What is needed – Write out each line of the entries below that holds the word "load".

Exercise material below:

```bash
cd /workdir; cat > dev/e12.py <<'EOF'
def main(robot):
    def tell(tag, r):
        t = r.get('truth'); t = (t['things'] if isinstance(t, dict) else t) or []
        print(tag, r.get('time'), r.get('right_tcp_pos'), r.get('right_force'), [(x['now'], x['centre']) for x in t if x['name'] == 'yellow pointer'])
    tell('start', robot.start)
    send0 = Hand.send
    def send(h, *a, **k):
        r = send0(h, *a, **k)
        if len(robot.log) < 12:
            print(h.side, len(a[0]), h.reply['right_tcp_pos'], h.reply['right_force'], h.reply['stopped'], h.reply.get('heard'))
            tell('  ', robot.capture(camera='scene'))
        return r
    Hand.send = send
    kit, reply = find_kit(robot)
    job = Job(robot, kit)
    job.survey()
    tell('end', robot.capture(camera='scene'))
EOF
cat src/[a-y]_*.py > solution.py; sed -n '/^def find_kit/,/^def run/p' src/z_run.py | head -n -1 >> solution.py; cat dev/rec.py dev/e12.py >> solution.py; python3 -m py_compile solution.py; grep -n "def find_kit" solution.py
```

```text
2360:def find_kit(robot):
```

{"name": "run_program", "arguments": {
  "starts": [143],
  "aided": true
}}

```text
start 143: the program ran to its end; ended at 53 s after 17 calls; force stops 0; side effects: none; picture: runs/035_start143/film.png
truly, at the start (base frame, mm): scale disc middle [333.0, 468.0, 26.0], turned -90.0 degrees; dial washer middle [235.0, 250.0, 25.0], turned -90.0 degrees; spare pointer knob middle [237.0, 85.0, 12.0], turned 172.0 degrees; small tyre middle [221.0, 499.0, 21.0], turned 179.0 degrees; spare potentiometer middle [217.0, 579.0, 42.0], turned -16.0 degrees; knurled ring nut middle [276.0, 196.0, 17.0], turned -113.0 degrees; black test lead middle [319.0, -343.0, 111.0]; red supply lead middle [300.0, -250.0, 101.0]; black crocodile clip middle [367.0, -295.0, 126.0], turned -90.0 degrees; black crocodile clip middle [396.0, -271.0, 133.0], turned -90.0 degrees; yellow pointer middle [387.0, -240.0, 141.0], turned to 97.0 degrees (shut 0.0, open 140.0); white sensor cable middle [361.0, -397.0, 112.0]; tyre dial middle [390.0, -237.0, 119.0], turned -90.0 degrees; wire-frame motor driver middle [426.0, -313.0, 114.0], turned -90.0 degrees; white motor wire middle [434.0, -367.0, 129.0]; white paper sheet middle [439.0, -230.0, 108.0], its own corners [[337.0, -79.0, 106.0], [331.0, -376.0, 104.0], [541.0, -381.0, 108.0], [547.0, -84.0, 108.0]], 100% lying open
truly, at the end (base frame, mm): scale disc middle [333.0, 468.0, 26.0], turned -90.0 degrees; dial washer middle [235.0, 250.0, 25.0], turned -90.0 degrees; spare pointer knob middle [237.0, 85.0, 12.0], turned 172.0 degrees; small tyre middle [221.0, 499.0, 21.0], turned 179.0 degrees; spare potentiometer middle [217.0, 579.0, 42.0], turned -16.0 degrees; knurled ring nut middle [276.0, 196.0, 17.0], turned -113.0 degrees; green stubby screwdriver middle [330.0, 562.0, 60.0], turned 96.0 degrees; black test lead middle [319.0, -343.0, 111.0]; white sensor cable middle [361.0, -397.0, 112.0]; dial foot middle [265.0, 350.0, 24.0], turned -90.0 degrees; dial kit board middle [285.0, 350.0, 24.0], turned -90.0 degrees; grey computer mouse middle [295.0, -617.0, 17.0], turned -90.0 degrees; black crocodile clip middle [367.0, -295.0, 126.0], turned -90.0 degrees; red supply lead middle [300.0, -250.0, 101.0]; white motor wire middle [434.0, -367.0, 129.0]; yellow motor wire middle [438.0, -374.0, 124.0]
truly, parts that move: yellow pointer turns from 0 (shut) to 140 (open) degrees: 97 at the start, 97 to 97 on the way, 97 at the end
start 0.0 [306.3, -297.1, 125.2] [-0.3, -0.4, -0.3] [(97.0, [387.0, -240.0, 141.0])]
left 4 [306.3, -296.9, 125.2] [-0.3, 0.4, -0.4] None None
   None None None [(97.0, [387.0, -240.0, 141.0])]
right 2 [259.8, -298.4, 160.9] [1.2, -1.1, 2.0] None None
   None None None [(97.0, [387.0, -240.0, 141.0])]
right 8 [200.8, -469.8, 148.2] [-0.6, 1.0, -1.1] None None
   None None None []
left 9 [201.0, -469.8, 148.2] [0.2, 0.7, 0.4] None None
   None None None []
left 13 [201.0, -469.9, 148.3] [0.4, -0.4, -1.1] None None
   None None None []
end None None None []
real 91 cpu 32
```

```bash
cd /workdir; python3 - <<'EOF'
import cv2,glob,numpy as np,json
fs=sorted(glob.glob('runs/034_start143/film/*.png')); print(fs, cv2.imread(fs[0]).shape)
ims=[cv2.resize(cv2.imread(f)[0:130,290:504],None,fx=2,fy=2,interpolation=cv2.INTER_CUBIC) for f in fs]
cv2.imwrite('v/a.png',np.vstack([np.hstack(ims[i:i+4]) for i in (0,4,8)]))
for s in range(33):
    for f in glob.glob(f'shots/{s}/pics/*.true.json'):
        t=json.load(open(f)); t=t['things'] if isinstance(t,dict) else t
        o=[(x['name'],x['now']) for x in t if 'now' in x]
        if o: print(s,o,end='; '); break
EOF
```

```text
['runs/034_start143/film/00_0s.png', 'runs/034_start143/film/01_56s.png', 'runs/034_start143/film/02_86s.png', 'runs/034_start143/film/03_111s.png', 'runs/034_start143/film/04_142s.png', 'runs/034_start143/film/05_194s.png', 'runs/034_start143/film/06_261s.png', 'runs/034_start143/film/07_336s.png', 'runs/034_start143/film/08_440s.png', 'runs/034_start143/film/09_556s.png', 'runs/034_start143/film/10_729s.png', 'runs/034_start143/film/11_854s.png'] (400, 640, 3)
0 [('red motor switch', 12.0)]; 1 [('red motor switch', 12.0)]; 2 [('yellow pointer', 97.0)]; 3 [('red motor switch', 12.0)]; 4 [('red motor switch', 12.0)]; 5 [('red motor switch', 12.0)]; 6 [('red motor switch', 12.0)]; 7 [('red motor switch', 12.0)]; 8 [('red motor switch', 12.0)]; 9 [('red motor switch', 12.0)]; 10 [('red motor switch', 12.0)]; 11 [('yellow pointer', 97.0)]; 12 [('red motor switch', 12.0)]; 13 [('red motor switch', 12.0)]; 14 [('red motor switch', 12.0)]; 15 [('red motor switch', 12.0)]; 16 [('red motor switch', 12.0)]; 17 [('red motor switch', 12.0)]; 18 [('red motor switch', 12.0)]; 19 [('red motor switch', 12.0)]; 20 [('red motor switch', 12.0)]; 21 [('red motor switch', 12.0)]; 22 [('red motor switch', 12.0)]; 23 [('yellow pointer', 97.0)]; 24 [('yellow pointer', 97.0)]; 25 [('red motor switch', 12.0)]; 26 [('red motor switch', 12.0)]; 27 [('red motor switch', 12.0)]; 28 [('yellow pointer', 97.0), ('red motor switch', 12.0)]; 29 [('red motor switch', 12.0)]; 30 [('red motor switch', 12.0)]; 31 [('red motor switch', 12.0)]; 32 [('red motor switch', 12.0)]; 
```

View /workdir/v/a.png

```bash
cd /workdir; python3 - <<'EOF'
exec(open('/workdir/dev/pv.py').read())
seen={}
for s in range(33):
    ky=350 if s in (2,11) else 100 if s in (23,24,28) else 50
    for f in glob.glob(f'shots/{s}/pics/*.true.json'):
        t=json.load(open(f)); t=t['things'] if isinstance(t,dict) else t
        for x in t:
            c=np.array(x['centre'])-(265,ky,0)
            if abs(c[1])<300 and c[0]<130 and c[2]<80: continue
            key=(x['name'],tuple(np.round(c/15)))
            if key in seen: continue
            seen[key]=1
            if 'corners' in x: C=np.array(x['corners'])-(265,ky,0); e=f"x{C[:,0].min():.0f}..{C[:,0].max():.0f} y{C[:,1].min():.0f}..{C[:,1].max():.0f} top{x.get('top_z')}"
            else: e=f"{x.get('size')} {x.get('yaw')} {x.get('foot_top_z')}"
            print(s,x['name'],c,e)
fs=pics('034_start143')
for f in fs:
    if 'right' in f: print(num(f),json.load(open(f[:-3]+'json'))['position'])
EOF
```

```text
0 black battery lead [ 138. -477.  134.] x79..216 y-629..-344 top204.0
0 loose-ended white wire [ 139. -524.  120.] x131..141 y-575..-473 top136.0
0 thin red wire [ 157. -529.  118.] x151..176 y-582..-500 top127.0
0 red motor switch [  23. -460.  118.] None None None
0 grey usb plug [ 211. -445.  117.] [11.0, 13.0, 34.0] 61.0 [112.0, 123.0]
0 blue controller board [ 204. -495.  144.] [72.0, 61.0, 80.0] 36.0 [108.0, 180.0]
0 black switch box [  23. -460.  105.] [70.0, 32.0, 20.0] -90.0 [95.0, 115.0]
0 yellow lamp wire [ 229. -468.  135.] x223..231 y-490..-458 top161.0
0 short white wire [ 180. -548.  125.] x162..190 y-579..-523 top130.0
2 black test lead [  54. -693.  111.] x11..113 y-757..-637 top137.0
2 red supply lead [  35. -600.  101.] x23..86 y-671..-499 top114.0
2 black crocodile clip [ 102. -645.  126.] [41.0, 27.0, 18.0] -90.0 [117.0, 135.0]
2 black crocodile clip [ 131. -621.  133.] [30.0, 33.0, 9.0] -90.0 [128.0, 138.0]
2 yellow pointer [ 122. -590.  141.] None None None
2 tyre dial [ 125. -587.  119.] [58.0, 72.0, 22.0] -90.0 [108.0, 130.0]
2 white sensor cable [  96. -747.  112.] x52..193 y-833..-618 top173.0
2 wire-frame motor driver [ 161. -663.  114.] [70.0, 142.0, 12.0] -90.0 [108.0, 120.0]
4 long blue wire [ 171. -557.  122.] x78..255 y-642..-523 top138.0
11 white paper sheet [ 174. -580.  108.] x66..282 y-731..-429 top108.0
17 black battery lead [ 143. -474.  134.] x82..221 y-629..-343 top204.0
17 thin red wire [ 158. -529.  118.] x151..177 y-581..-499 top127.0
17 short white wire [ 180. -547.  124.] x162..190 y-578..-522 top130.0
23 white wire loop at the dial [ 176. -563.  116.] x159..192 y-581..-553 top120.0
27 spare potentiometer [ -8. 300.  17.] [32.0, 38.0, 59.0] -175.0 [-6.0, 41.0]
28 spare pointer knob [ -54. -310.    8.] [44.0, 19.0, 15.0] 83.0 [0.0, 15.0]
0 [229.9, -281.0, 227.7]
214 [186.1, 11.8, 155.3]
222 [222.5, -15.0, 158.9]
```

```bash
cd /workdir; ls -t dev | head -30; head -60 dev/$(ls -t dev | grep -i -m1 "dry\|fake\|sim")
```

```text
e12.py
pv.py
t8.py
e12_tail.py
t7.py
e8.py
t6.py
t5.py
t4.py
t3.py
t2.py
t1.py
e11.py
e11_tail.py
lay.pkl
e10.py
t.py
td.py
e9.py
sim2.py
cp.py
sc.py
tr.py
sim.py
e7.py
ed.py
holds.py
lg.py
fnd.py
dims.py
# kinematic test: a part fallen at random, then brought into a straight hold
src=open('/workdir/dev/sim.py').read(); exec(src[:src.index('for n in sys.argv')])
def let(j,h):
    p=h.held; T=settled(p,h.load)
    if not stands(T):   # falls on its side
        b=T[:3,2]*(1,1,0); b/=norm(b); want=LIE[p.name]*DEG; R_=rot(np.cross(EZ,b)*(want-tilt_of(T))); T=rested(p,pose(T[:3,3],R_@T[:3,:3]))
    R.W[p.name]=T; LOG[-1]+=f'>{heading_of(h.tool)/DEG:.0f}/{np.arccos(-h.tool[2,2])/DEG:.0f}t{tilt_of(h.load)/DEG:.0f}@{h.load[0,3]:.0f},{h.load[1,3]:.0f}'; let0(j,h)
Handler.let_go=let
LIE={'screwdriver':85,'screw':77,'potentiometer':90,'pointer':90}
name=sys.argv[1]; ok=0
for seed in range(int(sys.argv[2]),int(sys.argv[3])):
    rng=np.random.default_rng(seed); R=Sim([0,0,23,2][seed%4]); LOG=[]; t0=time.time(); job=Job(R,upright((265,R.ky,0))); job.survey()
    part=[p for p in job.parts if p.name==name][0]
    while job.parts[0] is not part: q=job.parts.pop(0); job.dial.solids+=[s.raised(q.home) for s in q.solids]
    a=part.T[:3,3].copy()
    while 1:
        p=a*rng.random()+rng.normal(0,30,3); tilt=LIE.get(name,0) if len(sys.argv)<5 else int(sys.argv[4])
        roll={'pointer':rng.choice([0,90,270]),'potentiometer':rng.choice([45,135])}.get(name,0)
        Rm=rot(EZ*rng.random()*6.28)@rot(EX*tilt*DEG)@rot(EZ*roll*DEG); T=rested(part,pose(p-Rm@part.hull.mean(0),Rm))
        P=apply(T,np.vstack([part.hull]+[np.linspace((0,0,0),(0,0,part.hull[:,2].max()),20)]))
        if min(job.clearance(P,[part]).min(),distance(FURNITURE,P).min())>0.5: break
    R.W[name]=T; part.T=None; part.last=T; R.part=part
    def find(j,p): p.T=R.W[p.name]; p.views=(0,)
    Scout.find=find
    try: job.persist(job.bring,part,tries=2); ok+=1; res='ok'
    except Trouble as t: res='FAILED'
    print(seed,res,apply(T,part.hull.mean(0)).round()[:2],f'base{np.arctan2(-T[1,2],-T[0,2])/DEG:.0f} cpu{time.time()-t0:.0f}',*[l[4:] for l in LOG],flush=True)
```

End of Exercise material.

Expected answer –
        t=json.load(open(f)); t=t['things'] if isinstance(t,dict) else t
        t=json.load(open(f)); t=t['things'] if isinstance(t,dict) else t
    if 'right' in f: print(num(f),json.load(open(f[:-3]+'json'))['position'])
    p=h.held; T=settled(p,h.load)
    R.W[p.name]=T; LOG[-1]+=f'>{heading_of(h.tool)/DEG:.0f}/{np.arccos(-h.tool[2,2])/DEG:.0f}t{tilt_of(h.load)/DEG:.0f}@{h.load[0,3]:.0f},{h.load[1,3]:.0f}'; let0(j,h)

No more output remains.